Murre Casimir Laurin, aquarelle de Carl Larsson 1900, avec le Casimir de trois ans en costume rouge sur un cheval à bascule

MURRE CASIMIR LAURIN. Aquarelle, Carl Larsson, 1900.

Carl fait le portrait de Casimir Laurin, âgé de trois ans, fils des amis et mécènes de l’artiste Carl G. et Gunilla Laurin, assis sur un cheval à bascule en 1900. Le garçon en costume rouge pose dans une pièce élégante avec des panneaux de bois décorés. L’aquarelle a conservé ses couleurs, en particulier le rouge et le vert, de manière remarquable. L’œuvre est conservée au Nationalmuseum de Stockholm.

Nerium Ingrid W, aquarelle de Carl Larsson 1912, avec Ingrid Waldnér en robe d'été devant le mur blanchi à la chaux de l'atelier

NERIUM INGRID W. Aquarelle, Carl Larsson, 1912.

Carl peint Ingrid Waldnér, nièce du gendre Petrus Ranström qui est marié à Suzanne. Dans une belle robe d’été et avec un nœud blanc dans les cheveux, elle se tient devant le mur blanchi à la chaux de l’atelier devant le laurier-rose dans le jardin de Lilla Hyttnäs. L’arbre est en pleine floraison avec ses grappes rouge foncé. Sur le balcon en arrière-plan se tient Esbjörn, âgé de douze ans.

Les enfants des autres 1910

« Les enfants des autres » se compose de 32 aquarelles où Carl Larsson peint des enfants issus de différents milieux et situations quotidiennes. En dépeignant les personnalités et les expressions d’autres enfants, il montre que son intérêt pour l’humain s’étend au-delà de sa propre famille à Sundborn.


Le livre élargit ses motifs tout en conservant sa vision chaleureuse et proche du quotidien. Il renforce l’idée que l’enfance, le jeu et la proximité humaine sont des thèmes universels qui méritent d’être mis en avant dans l’art.

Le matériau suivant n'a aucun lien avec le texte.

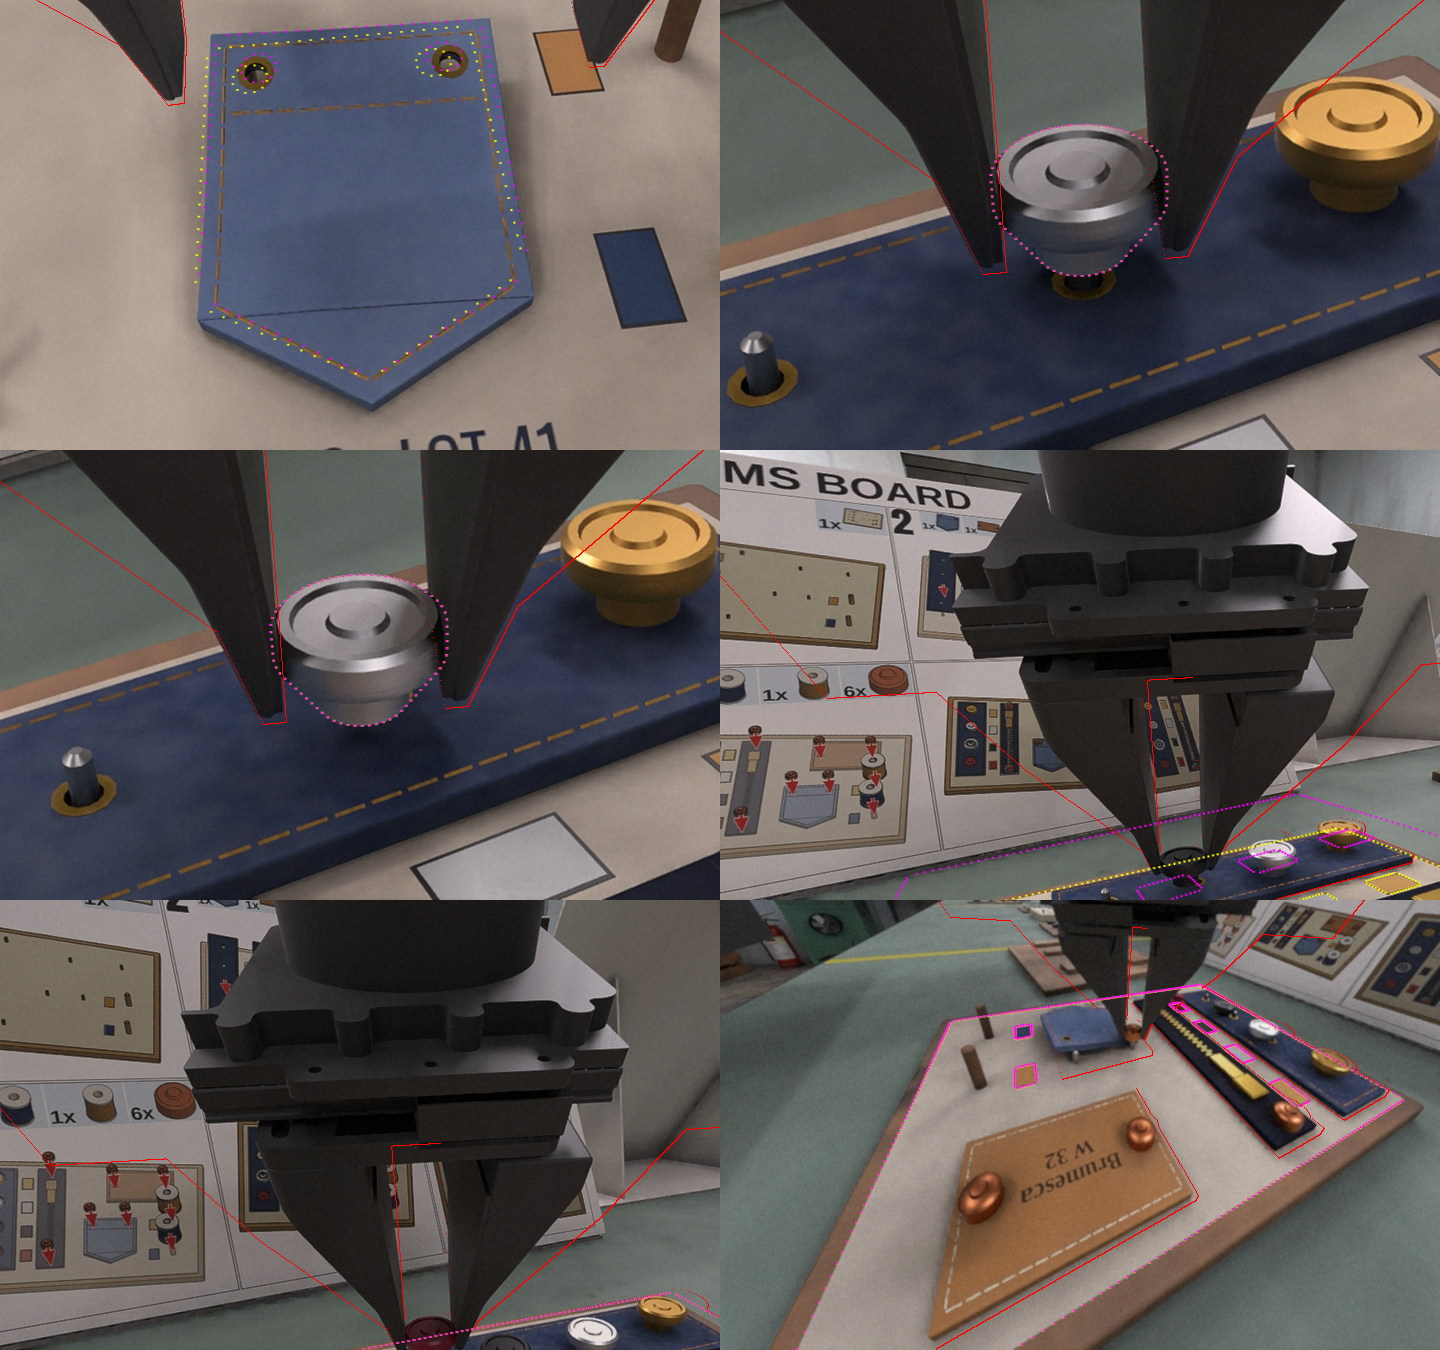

Avec « Les enfants des autres », Carl Larsson établit le monde de l’enfant comme un motif artistique central à part entière.

Autoportrait à l'huile de Carl Larsson, 1918

AUTOPORTRAIT. Huile, Carl Larsson, 1918.

Carl Larsson peint son autoportrait à l’âge de 65 ans, un an avant sa mort en 1919. Il se tient dans son atelier vêtu d’une redingote. En arrière-plan, on aperçoit des livres et des tableaux qui témoignent de son activité artistique. L’anniversaire est célébré à Sundborn et, selon la tradition, la célébration commence le matin par une visite au lit. Au dîner du soir, il rend hommage à Karin avec un vers qui se termine ainsi : « Et merci pour ton amour ! et merci pour ta foi ! Et que moi, vilain petit canard, ai pu construire un nid avec toi. »

Moi 1931, publié à titre posthume

« Moi » paraît comme l’autobiographie de Carl Larsson où il raconte pour la première fois sa propre histoire. Il dépeint ouvertement son enfance difficile dans les quartiers pauvres de Stockholm, les années à Paris et les rencontres avec des artistes comme Anders Zorn et Albert Engström. Il raconte les conflits avec August Strindberg et son amour pour Karin et leur vie à Sundborn.

« Moi » devient une clé pour comprendre son art. Derrière les représentations idylliques de la maison et de la famille se trouve un homme qui a connu la douleur et le désir, et qui cherche dans l’art la sécurité et la communion.